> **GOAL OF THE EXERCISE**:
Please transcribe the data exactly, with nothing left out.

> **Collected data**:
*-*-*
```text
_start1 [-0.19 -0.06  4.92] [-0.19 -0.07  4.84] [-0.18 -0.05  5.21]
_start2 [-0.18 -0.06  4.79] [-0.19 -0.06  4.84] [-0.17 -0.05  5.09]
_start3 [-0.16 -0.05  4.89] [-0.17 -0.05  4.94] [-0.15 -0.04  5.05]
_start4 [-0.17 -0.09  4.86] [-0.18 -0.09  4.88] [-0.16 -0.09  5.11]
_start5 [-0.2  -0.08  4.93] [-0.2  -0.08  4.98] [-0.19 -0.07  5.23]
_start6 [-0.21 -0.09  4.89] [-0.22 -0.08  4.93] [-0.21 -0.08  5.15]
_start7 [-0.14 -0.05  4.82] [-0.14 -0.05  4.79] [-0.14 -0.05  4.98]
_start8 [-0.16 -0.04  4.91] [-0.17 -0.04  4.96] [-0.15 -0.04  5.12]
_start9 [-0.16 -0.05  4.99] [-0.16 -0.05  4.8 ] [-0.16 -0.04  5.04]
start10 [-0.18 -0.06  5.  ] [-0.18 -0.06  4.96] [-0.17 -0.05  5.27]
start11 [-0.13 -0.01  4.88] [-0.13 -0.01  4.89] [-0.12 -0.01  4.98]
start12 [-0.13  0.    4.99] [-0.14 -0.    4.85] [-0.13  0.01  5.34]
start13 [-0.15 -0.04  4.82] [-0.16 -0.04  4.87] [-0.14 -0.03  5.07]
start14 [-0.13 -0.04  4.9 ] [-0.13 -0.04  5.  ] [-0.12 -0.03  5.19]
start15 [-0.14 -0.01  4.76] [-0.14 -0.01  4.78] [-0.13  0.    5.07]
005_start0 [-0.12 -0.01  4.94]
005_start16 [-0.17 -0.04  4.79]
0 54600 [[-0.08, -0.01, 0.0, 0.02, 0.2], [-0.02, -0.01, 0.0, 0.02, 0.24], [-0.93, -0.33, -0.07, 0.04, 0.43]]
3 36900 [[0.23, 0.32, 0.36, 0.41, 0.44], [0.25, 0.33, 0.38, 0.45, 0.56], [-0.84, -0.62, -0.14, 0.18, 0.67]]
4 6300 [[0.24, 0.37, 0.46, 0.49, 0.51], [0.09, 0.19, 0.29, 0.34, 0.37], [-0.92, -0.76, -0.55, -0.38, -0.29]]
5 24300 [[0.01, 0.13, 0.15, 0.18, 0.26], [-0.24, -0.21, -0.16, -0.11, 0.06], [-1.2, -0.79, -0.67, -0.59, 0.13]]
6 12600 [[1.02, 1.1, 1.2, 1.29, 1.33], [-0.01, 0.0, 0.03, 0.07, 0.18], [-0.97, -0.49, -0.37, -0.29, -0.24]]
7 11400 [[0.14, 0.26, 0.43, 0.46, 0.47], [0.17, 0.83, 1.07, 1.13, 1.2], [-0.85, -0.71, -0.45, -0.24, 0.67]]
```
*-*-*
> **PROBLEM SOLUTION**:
```text
_start1 [-0.19 -0.06  4.92] [-0.19 -0.07  4.84] [-0.18 -0.05  5.21]
_start2 [-0.18 -0.06  4.79] [-0.19 -0.06  4.84] [-0.17 -0.05  5.09]
_start3 [-0.16 -0.05  4.89] [-0.17 -0.05  4.94] [-0.15 -0.04  5.05]
_start4 [-0.17 -0.09  4.86] [-0.18 -0.09  4.88] [-0.16 -0.09  5.11]
_start5 [-0.2  -0.08  4.93] [-0.2  -0.08  4.98] [-0.19 -0.07  5.23]
_start6 [-0.21 -0.09  4.89] [-0.22 -0.08  4.93] [-0.21 -0.08  5.15]
_start7 [-0.14 -0.05  4.82] [-0.14 -0.05  4.79] [-0.14 -0.05  4.98]
_start8 [-0.16 -0.04  4.91] [-0.17 -0.04  4.96] [-0.15 -0.04  5.12]
_start9 [-0.16 -0.05  4.99] [-0.16 -0.05  4.8 ] [-0.16 -0.04  5.04]
start10 [-0.18 -0.06  5.  ] [-0.18 -0.06  4.96] [-0.17 -0.05  5.27]
start11 [-0.13 -0.01  4.88] [-0.13 -0.01  4.89] [-0.12 -0.01  4.98]
start12 [-0.13  0.    4.99] [-0.14 -0.    4.85] [-0.13  0.01  5.34]
start13 [-0.15 -0.04  4.82] [-0.16 -0.04  4.87] [-0.14 -0.03  5.07]
start14 [-0.13 -0.04  4.9 ] [-0.13 -0.04  5.  ] [-0.12 -0.03  5.19]
start15 [-0.14 -0.01  4.76] [-0.14 -0.01  4.78] [-0.13  0.    5.07]
005_start0 [-0.12 -0.01  4.94]
005_start16 [-0.17 -0.04  4.79]
0 54600 [[-0.08, -0.01, 0.0, 0.02, 0.2], [-0.02, -0.01, 0.0, 0.02, 0.24], [-0.93, -0.33, -0.07, 0.04, 0.43]]
3 36900 [[0.23, 0.32, 0.36, 0.41, 0.44], [0.25, 0.33, 0.38, 0.45, 0.56], [-0.84, -0.62, -0.14, 0.18, 0.67]]
4 6300 [[0.24, 0.37, 0.46, 0.49, 0.51], [0.09, 0.19, 0.29, 0.34, 0.37], [-0.92, -0.76, -0.55, -0.38, -0.29]]
5 24300 [[0.01, 0.13, 0.15, 0.18, 0.26], [-0.24, -0.21, -0.16, -0.11, 0.06], [-1.2, -0.79, -0.67, -0.59, 0.13]]
6 12600 [[1.02, 1.1, 1.2, 1.29, 1.33], [-0.01, 0.0, 0.03, 0.07, 0.18], [-0.97, -0.49, -0.37, -0.29, -0.24]]
7 11400 [[0.14, 0.26, 0.43, 0.46, 0.47], [0.17, 0.83, 1.07, 1.13, 1.2], [-0.85, -0.71, -0.45, -0.24, 0.67]]
```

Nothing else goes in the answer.